А квартиру его московскую обыскивали. Возможно, пока он валялся на больничной койке, а возможно, раньше. Он бы и не заметил, если бы специально не искал следов вторжения. И чувство это было сродни дежавю, словно Волков уже проходил это раньше, в той части жизни, которую сгрызла амнезия. А с тайником и запасной квартирой все было в порядке. Похоже, об их существовании человек, учинивший обыск, не догадывался. Но прятаться Волков не стал, просто утроил бдительность. В сложившейся ситуации лучший способ выследить врага – это самому стать наживкой. Митька Селиванов был прав, когда говорил, что эта сволочь подобралась слишком близко. Для спеца уровня Волкова это непростительно. Нож в сердце… Это же как нужно было расслабиться! Первым делом его кровь проверили на наркотики. Ничего не нашли, даже следов алкоголя. Черепно-мозговой травмы тоже не было, значит, в момент нападения он находился в сознании. Был в сознании, а удар в сердце не отразил.

И сам удар… Слова хирурга не шли из головы. Не то чтобы Волков сомневался в своем здравомыслии, но со знакомым судебным экспертом проконсультировался. Для очистки совести. Эксперт сомнений не развеял: теоретически Волков мог нанести тот удар себе сам. Но только теоретически! Он же не самоубийца и уж точно не сумасшедший.

На этом дело застопорилось. Волков был одиночкой, в команде почти никогда не работал, в собственные планы никого не посвящал, значит, теперь и спросить не у кого, где он пропадал, с кем общался, на кого работал в последние месяцы. Дело, скорее всего, было связано с клиентом, сидеть без работы несколько месяцев подряд Волков точно не мог. Клиенты и работа были у него всегда, сколько он себя помнил. Если он чем-то занимался, должны были остаться деньги. Аванс как минимум.
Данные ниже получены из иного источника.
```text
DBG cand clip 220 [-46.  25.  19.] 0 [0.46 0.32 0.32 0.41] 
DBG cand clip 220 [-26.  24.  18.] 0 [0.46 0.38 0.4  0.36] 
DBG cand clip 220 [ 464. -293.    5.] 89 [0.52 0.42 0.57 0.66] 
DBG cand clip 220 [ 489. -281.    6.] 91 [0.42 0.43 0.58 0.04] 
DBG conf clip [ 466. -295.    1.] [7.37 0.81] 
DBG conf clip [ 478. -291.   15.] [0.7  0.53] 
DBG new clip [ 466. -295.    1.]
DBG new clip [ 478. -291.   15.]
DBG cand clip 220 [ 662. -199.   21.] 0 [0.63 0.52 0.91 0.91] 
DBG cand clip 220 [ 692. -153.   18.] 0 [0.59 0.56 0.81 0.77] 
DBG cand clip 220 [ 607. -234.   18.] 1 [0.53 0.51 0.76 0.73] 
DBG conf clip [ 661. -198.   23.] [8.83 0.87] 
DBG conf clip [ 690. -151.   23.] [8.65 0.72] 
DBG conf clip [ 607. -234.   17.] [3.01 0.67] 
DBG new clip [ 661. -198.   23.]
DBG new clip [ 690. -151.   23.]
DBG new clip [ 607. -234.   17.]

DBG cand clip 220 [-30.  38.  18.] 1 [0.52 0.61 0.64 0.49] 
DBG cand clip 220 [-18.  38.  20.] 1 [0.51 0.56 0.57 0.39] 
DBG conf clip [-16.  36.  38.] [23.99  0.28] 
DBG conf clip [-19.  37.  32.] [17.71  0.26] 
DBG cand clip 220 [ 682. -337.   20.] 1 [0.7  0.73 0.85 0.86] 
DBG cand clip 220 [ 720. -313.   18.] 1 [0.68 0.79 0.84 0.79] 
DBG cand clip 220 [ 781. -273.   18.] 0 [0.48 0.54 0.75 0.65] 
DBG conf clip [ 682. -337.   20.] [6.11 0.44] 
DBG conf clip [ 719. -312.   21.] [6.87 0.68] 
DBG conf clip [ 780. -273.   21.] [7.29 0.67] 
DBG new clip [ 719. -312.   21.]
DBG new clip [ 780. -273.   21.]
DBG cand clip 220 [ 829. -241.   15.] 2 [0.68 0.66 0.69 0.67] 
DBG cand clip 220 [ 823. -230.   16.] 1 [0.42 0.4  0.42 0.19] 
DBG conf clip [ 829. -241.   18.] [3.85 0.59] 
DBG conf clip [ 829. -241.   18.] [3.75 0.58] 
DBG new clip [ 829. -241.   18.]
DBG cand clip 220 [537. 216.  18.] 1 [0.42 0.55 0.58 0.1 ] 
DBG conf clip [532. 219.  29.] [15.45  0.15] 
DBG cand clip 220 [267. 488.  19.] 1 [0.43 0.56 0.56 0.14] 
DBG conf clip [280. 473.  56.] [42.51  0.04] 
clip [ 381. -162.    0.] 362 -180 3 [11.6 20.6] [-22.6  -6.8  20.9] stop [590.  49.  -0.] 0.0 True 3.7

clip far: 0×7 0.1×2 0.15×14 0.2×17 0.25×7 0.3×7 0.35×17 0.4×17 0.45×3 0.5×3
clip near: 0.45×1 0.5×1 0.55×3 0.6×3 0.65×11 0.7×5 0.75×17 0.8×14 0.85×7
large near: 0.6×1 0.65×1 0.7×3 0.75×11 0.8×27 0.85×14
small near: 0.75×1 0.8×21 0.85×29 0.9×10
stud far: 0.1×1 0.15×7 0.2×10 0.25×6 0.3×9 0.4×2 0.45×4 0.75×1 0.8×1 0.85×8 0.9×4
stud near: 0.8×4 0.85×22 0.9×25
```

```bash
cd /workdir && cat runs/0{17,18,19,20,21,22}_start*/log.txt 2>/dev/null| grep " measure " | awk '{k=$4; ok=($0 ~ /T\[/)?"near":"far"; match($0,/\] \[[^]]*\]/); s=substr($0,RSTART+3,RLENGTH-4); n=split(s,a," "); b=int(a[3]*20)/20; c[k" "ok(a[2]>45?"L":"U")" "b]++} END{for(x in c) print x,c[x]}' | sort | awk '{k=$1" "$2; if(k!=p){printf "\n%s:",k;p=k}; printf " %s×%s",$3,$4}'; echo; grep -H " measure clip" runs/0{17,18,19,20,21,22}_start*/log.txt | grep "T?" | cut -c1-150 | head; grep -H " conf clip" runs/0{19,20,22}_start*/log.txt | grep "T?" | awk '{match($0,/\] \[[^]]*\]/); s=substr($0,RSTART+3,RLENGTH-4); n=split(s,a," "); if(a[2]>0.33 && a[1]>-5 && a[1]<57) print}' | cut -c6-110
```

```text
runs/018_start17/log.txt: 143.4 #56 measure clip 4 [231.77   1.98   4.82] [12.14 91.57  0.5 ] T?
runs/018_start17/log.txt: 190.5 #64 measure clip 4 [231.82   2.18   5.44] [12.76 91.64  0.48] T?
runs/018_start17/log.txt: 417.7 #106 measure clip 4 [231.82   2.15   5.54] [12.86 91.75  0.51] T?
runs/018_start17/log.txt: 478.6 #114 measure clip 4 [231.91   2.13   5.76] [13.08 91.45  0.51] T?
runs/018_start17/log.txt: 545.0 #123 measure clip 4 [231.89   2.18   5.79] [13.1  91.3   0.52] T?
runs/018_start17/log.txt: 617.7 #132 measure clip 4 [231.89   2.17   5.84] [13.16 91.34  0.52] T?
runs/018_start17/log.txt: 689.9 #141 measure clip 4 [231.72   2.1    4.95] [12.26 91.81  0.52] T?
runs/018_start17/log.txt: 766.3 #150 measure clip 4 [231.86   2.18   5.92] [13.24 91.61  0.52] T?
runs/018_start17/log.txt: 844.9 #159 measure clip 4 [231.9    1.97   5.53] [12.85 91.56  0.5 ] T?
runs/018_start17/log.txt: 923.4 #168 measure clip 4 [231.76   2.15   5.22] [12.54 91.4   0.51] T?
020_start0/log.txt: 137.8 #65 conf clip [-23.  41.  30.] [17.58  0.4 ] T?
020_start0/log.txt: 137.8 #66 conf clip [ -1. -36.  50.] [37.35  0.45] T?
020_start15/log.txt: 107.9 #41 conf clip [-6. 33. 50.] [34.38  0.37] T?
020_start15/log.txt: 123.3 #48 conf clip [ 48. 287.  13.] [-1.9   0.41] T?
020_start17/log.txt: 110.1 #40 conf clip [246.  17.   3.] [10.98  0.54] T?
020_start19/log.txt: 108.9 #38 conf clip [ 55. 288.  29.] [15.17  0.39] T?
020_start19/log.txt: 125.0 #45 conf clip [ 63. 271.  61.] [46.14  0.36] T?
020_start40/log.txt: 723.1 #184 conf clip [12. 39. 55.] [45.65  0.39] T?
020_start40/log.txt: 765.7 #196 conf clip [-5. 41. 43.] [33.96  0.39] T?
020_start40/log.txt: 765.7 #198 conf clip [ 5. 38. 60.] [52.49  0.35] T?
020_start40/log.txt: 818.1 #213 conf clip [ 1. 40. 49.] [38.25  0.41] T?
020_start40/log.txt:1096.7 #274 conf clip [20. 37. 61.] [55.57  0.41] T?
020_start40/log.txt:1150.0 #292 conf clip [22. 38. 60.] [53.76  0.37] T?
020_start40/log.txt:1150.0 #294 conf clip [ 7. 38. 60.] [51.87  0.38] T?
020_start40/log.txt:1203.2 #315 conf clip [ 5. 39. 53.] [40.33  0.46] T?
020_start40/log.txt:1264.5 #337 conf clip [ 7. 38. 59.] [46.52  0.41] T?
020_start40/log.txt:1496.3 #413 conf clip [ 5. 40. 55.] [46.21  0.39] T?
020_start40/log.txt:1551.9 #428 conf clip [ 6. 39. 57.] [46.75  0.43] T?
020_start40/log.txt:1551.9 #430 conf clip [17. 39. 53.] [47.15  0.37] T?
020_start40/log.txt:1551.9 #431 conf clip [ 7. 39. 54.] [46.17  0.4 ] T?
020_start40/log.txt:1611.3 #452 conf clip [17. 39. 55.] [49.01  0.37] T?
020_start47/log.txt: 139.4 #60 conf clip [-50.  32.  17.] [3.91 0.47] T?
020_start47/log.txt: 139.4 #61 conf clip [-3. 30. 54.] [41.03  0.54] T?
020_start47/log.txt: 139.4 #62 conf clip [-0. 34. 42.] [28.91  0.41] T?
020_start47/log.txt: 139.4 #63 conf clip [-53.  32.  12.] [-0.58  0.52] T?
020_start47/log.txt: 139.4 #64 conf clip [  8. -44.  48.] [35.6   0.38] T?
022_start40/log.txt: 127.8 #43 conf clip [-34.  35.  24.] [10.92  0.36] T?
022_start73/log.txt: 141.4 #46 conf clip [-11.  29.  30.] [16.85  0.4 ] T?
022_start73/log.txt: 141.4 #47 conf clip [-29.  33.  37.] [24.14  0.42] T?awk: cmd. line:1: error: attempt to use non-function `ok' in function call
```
Волков проверил свои счета. Никаких поступлений, лишь списанная – и весьма приличная! – сумма. На что он ее потратил?

Следующим пунктом шла проверка маршрутов и передвижений за пределами страны. Выяснилось, что он летал на Гоа и провел там целых два месяца в съемном бунгало не самого высокого уровня. Пришлось снова лететь в Индию, чтобы упереться лбом в очередную стену. Плохо, когда твой противник умен. Плохо, но решаемо. Гораздо хуже, когда играть приходится против самого себя. А в своем деле он был хорош.